Having emerged in July in a western Cuban province, the chikungunya virus has spread throughout the island in recent weeks, with a sharp rise in the number of cases, amid a severe economic crisis marked by shortages of medicine and food.
"I'm in pain everywhere" and "I can't walk," laments 81-year-old Pilar Alcantara, who lives alone in the Jesus Maria neighborhood of Havana, from the sofa in her living room where she has been bedridden for several days.
The octogenarian was one of the last to contract the virus in her block, where some residents, who fell ill a month or two ago, are still complaining of after-effects, including joint pain, typical of this disease.
"Here, everyone has been infected," Eva Cristina Quiroga, 74, told AFP, as she waited at the entrance of her building where fumigations had just been carried out for the first time to combat the mosquitoes that transmit the virus.
The chikungunya epidemic, which emerged in July in the province of Matanzas (west), neighboring that of Havana, has already spread to the fifteen provinces of the country, where outbreaks of dengue and oropouche have also been reported.
Chikungunya "is the main arboviral disease that affects us and the whole country," said Francisco Duran, head of epidemiology at the Ministry of Health, on Thursday, who has been communicating the number of recorded cases daily on television since the previous day.
According to the expert, more than 47,000 Cubans were diagnosed this week, double the number from last week, "which reflects the complexity of the disease." On Thursday, "627 new or suspected cases of the disease" were reported, but these figures do not reflect the severity of the epidemic, he acknowledged, because they only include patients who consult a doctor.
Last week, the official indicated that approximately 301,300 of the 9.7 million Cubans had already contracted chikungunya or dengue during this epidemic.
– Lack of medicines –
For the residents of the Jesus Maria neighborhood, recurring power cuts and chronic lack of food and medicine make the infection, which can cause a high fever for several days, even more difficult to contract.
"You have to stay lying down, like I did," because "here we lack medication" to alleviate the symptoms, 61-year-old Fidela Freire told AFP. "You can't even buy chicken" because you don't have the money, she added.
The chikungunya epidemic is hitting an island already weakened by a severe economic crisis, the worst in thirty years. The lack of foreign currency has eroded public services, particularly healthcare, and prevention efforts, such as fumigation, are hampered by fuel shortages.
In the west of the island, hit three weeks ago by Hurricane Melissa, the situation is even more difficult, with more than 642 health centers damaged according to the UN.
Cuba has faced severe dengue epidemics in the past. But chikungunya is a new disease. It first arrived on the island in 2014, as part of a regional epidemic that also affected Brazil, Colombia, Haiti, and the Dominican Republic.
At the time, health authorities had managed to quickly control a very small outbreak, located in Santiago de Cuba.
This time, the epidemic became uncontrollable due to "lack of hygiene, accumulated waste, stagnant water" stored in cisterns on homes to compensate for the lack of running water, which has affected up to three million Cubans this year, according to authorities.

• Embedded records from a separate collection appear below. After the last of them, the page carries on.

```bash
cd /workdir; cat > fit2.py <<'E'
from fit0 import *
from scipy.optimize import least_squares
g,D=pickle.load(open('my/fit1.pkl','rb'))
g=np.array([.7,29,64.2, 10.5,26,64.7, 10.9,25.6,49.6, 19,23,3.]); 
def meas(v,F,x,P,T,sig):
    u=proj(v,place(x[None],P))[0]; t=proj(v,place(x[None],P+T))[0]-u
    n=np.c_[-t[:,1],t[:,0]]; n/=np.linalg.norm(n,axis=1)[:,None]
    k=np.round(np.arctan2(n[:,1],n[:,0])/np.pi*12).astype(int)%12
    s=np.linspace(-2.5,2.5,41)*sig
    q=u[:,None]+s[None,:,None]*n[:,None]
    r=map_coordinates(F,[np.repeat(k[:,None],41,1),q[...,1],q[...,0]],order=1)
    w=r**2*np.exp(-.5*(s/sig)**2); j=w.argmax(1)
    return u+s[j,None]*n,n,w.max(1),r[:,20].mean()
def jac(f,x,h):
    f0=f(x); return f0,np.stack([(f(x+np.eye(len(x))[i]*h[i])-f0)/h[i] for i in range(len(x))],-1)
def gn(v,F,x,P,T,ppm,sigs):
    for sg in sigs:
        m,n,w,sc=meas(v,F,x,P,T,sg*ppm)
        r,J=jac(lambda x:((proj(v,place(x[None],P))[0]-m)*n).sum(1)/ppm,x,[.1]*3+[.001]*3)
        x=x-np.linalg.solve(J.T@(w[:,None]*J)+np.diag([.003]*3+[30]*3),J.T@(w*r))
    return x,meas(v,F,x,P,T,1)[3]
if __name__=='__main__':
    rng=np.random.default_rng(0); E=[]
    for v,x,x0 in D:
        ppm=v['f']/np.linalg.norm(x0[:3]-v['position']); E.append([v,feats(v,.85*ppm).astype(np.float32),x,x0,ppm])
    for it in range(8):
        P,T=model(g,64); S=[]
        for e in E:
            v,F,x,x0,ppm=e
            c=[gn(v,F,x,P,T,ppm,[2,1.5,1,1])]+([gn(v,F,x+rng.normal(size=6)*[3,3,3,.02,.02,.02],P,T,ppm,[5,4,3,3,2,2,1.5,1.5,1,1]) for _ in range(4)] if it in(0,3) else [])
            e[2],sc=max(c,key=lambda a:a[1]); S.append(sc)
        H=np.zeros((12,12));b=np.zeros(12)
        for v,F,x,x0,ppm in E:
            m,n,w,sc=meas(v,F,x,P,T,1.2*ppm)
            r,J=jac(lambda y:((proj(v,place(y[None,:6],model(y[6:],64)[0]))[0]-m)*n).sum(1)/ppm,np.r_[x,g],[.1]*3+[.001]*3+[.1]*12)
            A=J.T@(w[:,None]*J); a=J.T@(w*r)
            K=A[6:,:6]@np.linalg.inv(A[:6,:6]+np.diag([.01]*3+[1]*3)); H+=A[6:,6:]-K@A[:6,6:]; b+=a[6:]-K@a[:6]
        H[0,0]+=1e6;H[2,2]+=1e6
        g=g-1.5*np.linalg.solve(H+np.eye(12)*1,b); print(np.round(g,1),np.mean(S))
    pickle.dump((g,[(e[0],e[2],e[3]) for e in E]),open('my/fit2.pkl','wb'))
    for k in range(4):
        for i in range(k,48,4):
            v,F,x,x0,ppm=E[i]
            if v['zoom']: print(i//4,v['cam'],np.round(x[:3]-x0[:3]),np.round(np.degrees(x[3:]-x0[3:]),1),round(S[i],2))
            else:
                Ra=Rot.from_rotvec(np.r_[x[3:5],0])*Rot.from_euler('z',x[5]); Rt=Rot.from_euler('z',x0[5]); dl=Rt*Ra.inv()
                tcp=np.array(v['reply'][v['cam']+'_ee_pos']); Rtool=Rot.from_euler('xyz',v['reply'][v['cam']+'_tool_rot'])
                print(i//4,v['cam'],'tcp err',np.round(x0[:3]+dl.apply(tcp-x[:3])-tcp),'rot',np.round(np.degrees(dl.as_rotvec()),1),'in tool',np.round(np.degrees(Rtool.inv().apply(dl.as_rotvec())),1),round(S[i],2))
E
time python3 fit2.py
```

On Thursday, twenty chikungunya patients were in critical condition, according to the Ministry of Health. To date, no deaths have been officially reported.
This epidemic further weakens the Cuban economy, already subject to a wave of mass emigration and low levels of productivity.
"Now I work when I can because I have been prescribed absolute rest," Pedro Gonzalez, a 59-year-old driver who suffers from serious leg damage due to the disease, told AFP.